Systolic Blood Pressure Threshold for HEMS-Witnessed Arrests


Aurore Richard, DOa

Jared Johns, DOa

Allen Wolfe, RN

David Olvera, EMT-P

Alin Gragossian, DOc

Eliana Vaezazizid

Daniel Davis, MDa, b, e

aArrowhead Regional Medical Center, Department of Emergency Medicine

bAir Methods Corporation

cDrexel University, Department of Emergency Medicine

dUniversity of California at San Diego

eCalifornia University of Science and Medicine


Background:  Defining vital sign thresholds has focused on mortality, which may be delayed for hour, days, or weeks following injury, limiting the immediate clinical significance.

Objectives:  To identify a systolic blood pressure (SBP) threshold indicating imminent cardiopulmonary arrest.

Methods:  This was a retrospective, observational study using data from adult helicopter emergency medical service (HEMS) patients suffering HEMS-witnessed arrest.  We identified a subgroup of patients with shock-related arrest.  Pre-arrest SBP values were plotted over time, with multiple linear regression used to define a best-fit curve to identify a “terminal inflection point” (slope = -1.0) beyond which cardiopulmonary arrest was imminent.
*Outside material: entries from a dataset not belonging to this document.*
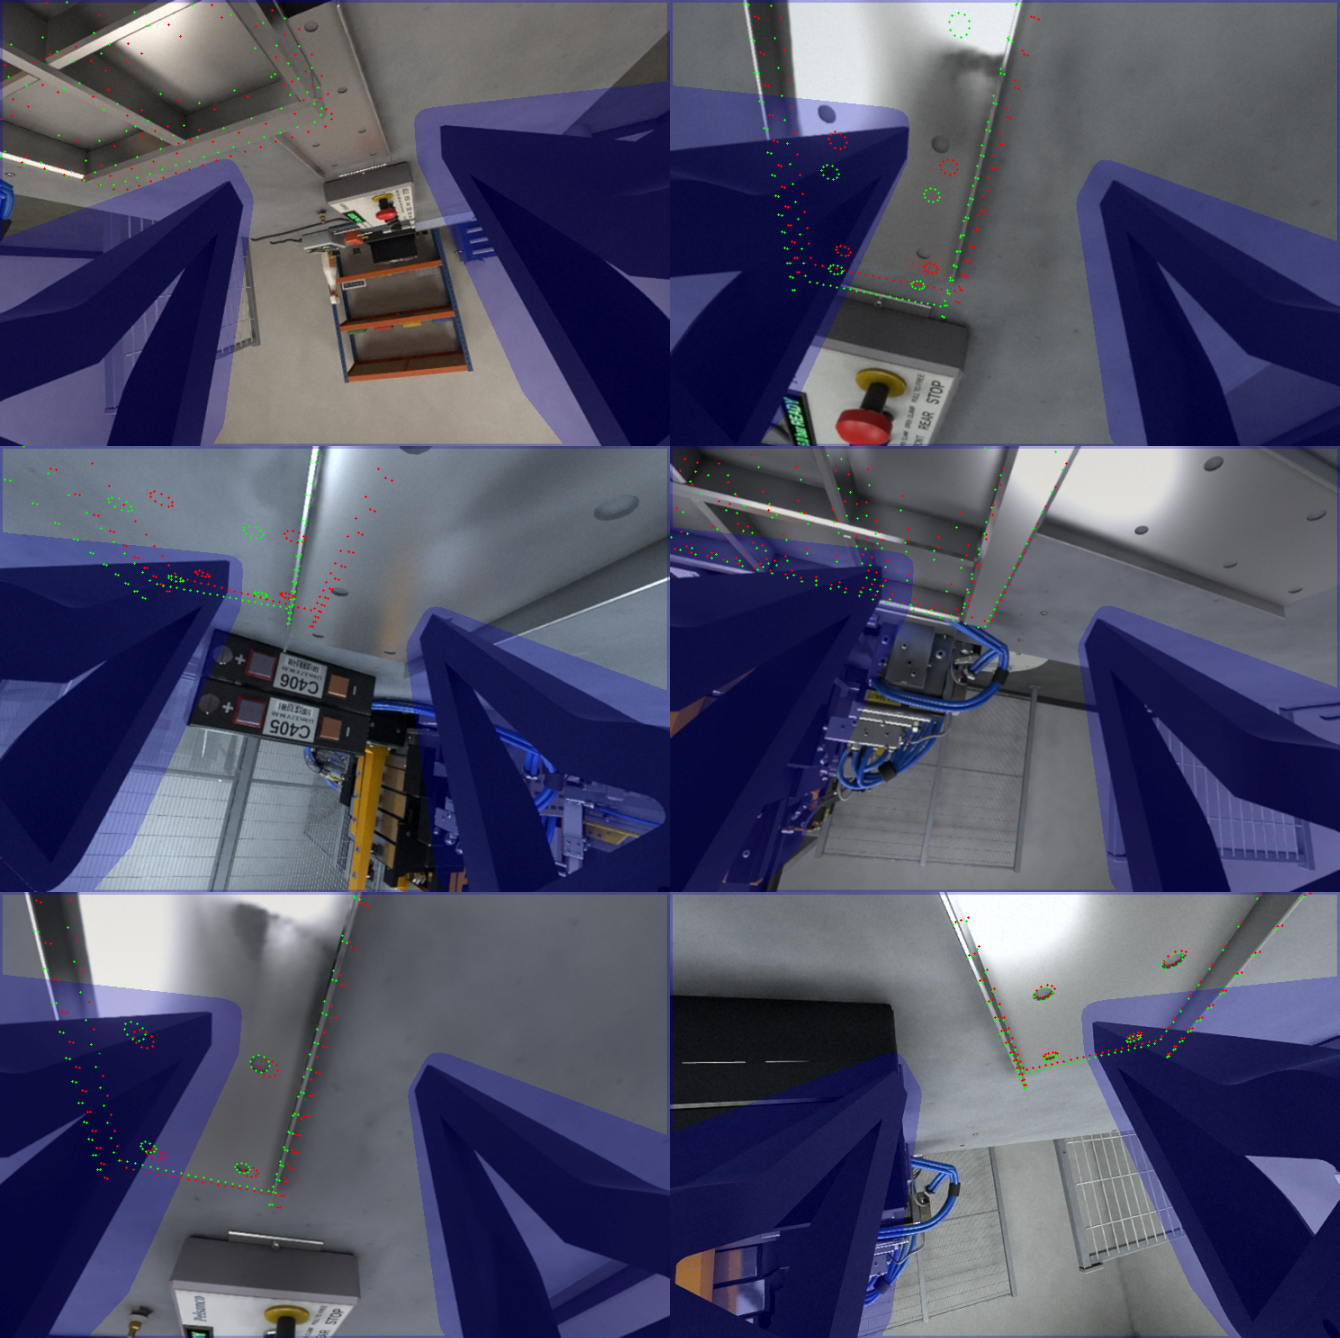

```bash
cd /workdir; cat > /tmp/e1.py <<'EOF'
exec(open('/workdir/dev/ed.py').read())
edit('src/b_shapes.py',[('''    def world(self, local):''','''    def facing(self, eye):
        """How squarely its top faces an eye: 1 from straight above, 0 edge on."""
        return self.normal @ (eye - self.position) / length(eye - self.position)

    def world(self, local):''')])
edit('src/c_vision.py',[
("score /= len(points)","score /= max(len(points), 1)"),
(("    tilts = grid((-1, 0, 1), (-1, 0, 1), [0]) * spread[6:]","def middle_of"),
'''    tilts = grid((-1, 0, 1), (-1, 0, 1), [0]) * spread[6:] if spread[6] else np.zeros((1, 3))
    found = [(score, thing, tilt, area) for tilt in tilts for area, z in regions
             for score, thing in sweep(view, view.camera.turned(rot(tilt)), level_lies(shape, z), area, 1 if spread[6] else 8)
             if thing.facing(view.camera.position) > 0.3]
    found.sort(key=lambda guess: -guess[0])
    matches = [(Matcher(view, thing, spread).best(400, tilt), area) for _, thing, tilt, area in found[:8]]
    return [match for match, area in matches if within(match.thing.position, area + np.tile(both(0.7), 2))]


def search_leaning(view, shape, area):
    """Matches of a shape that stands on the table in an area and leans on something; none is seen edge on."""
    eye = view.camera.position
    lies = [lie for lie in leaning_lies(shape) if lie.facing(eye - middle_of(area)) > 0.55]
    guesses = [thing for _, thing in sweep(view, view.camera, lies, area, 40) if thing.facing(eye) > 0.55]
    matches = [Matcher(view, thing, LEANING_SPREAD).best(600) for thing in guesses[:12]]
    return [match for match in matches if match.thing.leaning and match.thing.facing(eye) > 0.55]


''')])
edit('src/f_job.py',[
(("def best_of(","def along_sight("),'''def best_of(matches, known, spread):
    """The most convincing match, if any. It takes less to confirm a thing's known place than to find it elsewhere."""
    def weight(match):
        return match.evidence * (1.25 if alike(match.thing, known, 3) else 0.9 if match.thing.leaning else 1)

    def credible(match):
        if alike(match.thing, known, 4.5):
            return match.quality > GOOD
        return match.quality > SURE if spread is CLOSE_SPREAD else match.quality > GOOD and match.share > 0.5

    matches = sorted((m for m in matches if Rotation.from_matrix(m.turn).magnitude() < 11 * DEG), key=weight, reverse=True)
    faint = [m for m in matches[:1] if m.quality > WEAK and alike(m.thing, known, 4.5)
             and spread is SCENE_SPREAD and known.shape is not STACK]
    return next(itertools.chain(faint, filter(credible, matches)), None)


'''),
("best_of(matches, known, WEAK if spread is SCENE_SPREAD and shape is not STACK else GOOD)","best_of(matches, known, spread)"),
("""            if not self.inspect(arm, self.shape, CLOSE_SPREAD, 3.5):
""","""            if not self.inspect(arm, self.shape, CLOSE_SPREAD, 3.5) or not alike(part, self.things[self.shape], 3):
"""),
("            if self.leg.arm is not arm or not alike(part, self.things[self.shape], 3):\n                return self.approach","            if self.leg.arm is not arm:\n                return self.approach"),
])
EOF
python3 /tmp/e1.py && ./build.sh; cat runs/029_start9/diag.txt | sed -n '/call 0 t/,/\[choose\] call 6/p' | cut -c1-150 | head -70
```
Results:  A total of 53 patients with hypoperfusion-related arrest and complete data for analysis were identified.  Of these, 33 (62%) were traumatic arrest victims.  A fifth-degree equation demonstrated appropriate goodness-of-fit (r=-0.66, p<0.0001).  An inflection point was identified at SBP 78 mmHg, with arrest occurring approximately 3 min later.

Conclusions:  A terminal inflection point below SBP 80 mmHg was identified, with arrest occurring within 3-4 minutes, suggesting a predictable physiological pattern for perfusion-related deterioration.  This may help guide aggressive therapies to reverse deterioration and avoid arrest.